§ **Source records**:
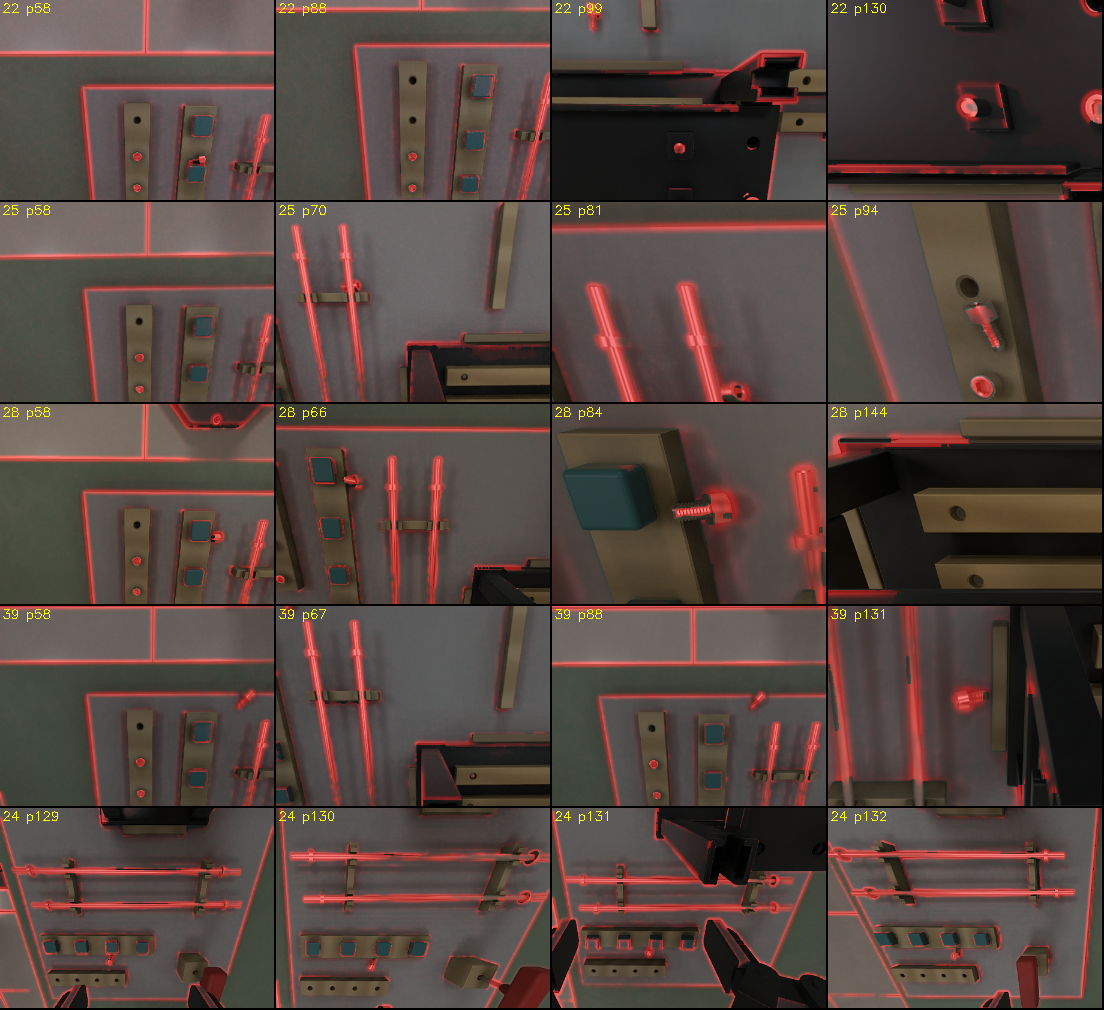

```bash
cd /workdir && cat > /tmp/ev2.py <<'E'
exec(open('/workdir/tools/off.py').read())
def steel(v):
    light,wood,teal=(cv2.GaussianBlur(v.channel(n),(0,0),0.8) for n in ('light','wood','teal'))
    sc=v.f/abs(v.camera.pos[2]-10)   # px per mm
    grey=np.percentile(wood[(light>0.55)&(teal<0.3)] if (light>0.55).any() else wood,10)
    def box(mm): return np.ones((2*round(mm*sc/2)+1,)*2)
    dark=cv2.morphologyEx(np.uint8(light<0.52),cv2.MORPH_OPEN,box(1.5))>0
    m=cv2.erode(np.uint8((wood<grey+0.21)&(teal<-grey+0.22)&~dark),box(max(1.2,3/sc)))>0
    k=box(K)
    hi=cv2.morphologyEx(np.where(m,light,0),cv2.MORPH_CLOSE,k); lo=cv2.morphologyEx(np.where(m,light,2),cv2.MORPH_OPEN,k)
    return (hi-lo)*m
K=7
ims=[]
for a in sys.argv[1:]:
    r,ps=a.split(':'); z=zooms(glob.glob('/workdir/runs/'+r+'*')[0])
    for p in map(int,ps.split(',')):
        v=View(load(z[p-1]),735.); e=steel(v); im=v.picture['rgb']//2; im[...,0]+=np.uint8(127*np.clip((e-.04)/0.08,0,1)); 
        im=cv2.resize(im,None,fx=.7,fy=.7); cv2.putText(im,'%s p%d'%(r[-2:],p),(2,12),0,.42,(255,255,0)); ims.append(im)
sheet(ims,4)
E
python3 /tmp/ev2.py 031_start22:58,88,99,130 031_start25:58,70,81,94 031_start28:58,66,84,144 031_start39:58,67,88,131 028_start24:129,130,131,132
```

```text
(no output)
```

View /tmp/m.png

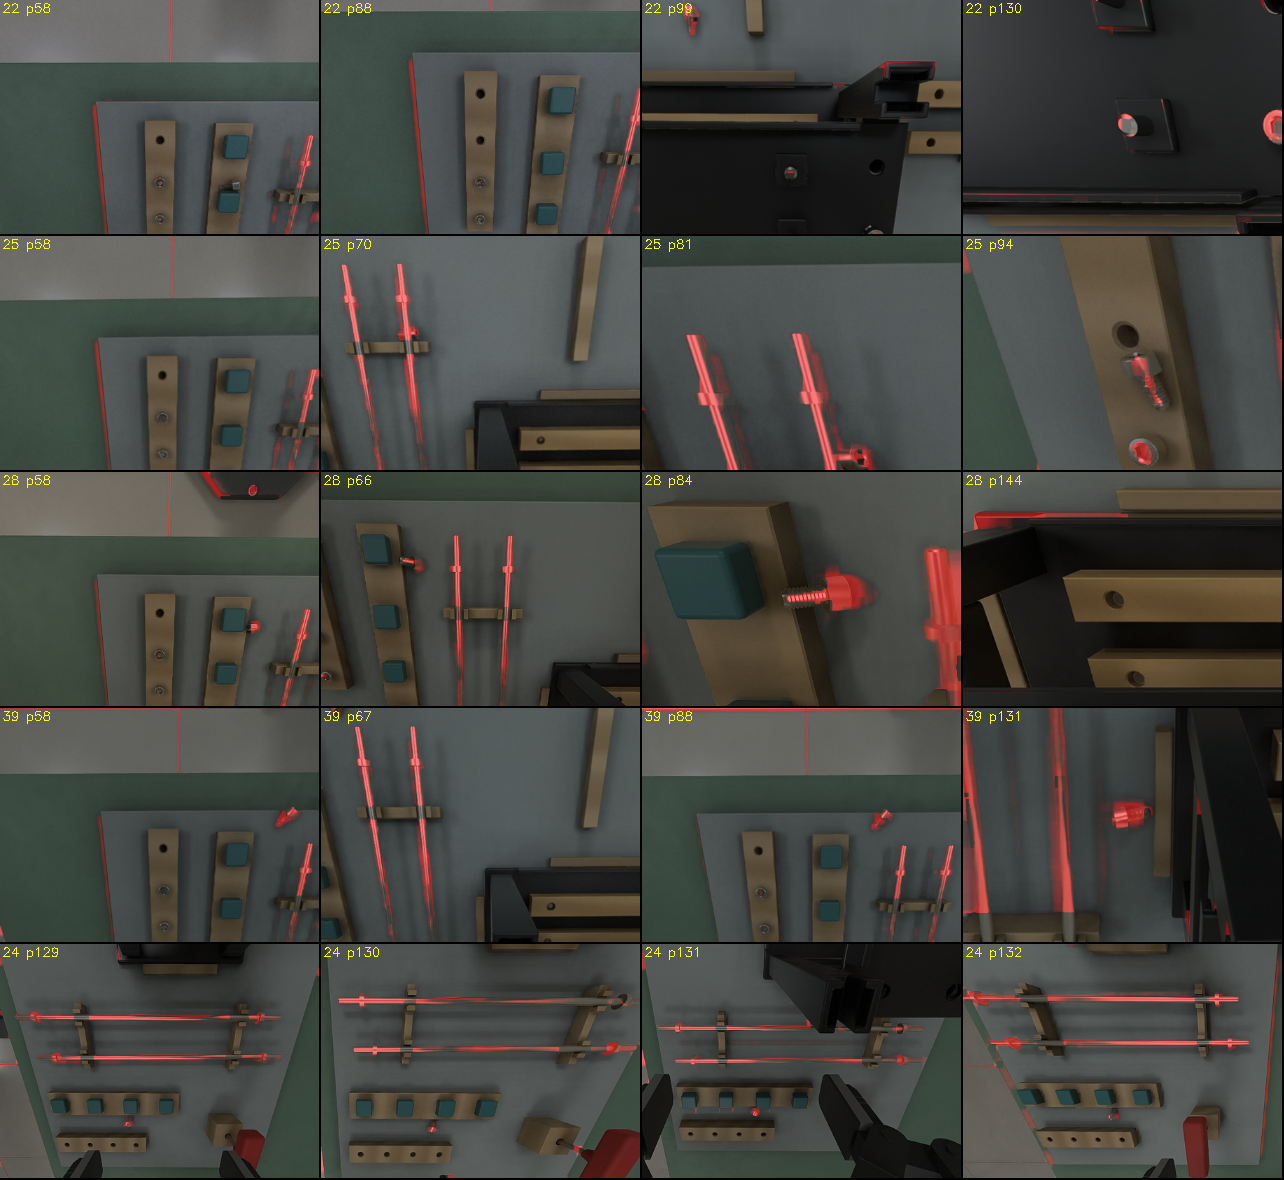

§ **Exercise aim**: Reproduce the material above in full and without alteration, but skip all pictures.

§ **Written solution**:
```bash
cd /workdir && cat > /tmp/ev2.py <<'E'
exec(open('/workdir/tools/off.py').read())
def steel(v):
    light,wood,teal=(cv2.GaussianBlur(v.channel(n),(0,0),0.8) for n in ('light','wood','teal'))
    sc=v.f/abs(v.camera.pos[2]-10)   # px per mm
    grey=np.percentile(wood[(light>0.55)&(teal<0.3)] if (light>0.55).any() else wood,10)
    def box(mm): return np.ones((2*round(mm*sc/2)+1,)*2)
    dark=cv2.morphologyEx(np.uint8(light<0.52),cv2.MORPH_OPEN,box(1.5))>0
    m=cv2.erode(np.uint8((wood<grey+0.21)&(teal<-grey+0.22)&~dark),box(max(1.2,3/sc)))>0
    k=box(K)
    hi=cv2.morphologyEx(np.where(m,light,0),cv2.MORPH_CLOSE,k); lo=cv2.morphologyEx(np.where(m,light,2),cv2.MORPH_OPEN,k)
    return (hi-lo)*m
K=7
ims=[]
for a in sys.argv[1:]:
    r,ps=a.split(':'); z=zooms(glob.glob('/workdir/runs/'+r+'*')[0])
    for p in map(int,ps.split(',')):
        v=View(load(z[p-1]),735.); e=steel(v); im=v.picture['rgb']//2; im[...,0]+=np.uint8(127*np.clip((e-.04)/0.08,0,1)); 
        im=cv2.resize(im,None,fx=.7,fy=.7); cv2.putText(im,'%s p%d'%(r[-2:],p),(2,12),0,.42,(255,255,0)); ims.append(im)
sheet(ims,4)
E
python3 /tmp/ev2.py 031_start22:58,88,99,130 031_start25:58,70,81,94 031_start28:58,66,84,144 031_start39:58,67,88,131 028_start24:129,130,131,132
```

```text
(no output)
```

View /tmp/m.png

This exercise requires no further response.